Throughout his young life Walker has had a pair of disparate aids to help him along—religion and TV. "Without my faith in the Lord I'd be without a backbone," he says. And of television he says, "I love it, I love it. I can watch anything. Movies, comedians, but no sports events. I never watch sports events. I love cartoons. In Georgia I'd get up early Saturday morning and sit in front of the TV and just watch the test pattern. Finally, the farm report would come on, then one little cartoon, then more news, then the rest of the cartoons." TV is the white noise for Herschel's life, the mind-deadener and critic-stifler. "Sometimes it drives me nuts," says Cindy. "He can lie on the couch and watch TV all day and be happy."
Through the years one of Walker's critics has been O.J. Simpson, who once said that Walker "doesn't have a clue about how to run." Walker shrugs it off, saying. "I'll put my stats against the people he likes."

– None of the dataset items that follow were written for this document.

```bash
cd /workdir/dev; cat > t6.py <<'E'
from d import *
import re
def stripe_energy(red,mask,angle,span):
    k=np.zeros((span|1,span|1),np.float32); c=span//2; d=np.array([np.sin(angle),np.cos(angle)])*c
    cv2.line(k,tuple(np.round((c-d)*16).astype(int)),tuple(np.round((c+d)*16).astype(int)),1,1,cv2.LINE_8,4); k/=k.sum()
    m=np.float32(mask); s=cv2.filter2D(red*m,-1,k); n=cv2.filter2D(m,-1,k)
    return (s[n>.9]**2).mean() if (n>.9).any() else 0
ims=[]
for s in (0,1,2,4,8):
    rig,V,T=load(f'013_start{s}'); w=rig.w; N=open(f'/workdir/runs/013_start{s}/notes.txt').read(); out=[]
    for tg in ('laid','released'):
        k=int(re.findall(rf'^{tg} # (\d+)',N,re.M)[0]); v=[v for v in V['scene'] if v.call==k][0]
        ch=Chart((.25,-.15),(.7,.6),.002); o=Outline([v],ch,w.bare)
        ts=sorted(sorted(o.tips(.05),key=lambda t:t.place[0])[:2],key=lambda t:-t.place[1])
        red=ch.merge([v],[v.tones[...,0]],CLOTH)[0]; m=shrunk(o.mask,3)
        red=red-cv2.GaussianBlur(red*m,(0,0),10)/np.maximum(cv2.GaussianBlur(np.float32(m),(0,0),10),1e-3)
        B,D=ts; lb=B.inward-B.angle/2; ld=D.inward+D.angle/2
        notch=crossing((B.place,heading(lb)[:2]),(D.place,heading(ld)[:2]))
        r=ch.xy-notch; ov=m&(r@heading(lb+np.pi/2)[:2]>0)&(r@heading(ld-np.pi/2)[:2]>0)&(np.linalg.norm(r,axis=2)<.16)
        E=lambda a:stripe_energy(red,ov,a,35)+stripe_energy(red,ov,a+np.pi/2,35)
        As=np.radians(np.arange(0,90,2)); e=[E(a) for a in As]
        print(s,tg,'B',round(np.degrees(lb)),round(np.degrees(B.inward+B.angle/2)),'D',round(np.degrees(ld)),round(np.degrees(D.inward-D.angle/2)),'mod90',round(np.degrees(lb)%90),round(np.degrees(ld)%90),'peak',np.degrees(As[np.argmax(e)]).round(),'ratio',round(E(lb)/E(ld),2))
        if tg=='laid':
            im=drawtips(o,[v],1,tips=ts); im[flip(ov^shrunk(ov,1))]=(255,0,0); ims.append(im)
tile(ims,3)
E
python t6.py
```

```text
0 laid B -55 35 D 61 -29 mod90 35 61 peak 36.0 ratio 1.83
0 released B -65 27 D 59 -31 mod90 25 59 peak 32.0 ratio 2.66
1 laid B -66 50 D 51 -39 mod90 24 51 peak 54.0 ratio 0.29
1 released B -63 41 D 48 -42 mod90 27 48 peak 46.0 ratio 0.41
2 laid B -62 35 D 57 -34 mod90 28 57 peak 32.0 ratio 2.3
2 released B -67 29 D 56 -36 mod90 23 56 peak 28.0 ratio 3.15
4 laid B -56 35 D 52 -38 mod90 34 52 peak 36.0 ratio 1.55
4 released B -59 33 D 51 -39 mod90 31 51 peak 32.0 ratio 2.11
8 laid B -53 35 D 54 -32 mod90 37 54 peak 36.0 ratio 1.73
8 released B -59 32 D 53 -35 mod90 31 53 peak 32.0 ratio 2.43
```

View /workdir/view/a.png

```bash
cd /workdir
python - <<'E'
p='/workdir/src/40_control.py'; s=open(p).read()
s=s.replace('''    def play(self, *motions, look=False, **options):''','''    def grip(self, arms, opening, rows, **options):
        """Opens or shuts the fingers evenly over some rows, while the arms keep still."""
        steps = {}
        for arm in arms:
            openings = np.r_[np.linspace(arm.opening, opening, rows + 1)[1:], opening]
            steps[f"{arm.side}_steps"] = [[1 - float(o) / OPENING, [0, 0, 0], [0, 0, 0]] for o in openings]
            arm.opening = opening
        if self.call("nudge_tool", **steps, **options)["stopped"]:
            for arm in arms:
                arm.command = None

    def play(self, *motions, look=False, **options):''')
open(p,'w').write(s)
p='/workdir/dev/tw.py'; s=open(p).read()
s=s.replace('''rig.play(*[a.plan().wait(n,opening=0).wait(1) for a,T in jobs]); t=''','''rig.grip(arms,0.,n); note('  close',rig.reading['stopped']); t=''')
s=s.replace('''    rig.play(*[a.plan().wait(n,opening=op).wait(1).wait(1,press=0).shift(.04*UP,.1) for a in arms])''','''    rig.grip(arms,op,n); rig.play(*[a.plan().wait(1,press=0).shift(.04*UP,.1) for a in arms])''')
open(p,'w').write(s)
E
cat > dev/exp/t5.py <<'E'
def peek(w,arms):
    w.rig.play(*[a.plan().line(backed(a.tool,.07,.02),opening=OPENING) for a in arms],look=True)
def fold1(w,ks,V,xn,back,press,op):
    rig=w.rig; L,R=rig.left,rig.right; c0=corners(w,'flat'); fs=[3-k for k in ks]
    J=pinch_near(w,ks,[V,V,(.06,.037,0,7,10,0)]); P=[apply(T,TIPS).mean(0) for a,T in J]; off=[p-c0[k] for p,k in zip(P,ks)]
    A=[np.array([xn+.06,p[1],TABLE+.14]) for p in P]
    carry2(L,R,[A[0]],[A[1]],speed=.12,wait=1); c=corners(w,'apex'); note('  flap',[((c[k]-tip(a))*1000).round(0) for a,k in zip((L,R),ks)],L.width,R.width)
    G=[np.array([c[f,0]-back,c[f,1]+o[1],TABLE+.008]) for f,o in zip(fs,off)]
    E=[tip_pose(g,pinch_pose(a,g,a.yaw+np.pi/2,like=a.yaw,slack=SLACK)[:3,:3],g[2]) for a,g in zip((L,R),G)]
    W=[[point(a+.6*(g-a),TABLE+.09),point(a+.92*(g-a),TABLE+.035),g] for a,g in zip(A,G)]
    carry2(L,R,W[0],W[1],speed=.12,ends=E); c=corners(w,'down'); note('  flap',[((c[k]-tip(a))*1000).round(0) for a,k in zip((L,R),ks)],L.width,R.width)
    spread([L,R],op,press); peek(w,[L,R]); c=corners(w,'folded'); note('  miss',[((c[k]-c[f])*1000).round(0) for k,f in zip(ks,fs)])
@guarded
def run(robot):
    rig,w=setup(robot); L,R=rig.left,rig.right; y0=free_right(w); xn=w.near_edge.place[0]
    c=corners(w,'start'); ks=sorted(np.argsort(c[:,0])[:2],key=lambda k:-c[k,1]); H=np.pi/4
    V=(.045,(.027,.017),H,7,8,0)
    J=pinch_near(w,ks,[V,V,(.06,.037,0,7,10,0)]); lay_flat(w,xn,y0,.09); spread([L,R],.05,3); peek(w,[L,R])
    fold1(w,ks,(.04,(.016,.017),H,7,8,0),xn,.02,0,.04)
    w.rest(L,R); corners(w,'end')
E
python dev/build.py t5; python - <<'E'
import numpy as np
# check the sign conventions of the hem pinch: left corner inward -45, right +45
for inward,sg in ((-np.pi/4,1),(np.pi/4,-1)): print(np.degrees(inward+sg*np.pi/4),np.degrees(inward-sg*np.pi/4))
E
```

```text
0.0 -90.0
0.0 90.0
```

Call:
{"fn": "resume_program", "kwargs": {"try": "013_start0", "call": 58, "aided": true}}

But another apparent critic was Dorsett, who went nuts when Walker signed with the Cowboys in August. Walker's contract—$5 million for five years—was more than Dorsett's estimated five-year, $4.5 million deal, and Tony couldn't handle that, even though his long-range contract actually is worth a reported $9.65 million. He ripped the Cowboys for pulling "a publicity stunt"; he said he would walk out; he demanded to be traded. "Tony Dorsett is second to no back on this team," he roared.
The next day, of course, he took it all back. His contract, renegotiated last year, didn't look so bad to him. Walker would be a great new weapon for the Cowboys. Maybe, as everybody said, Walker's presence would lighten Dorsett's burden and extend his playing career. Tony apologized to all. "You've seen all this before," he said humbly.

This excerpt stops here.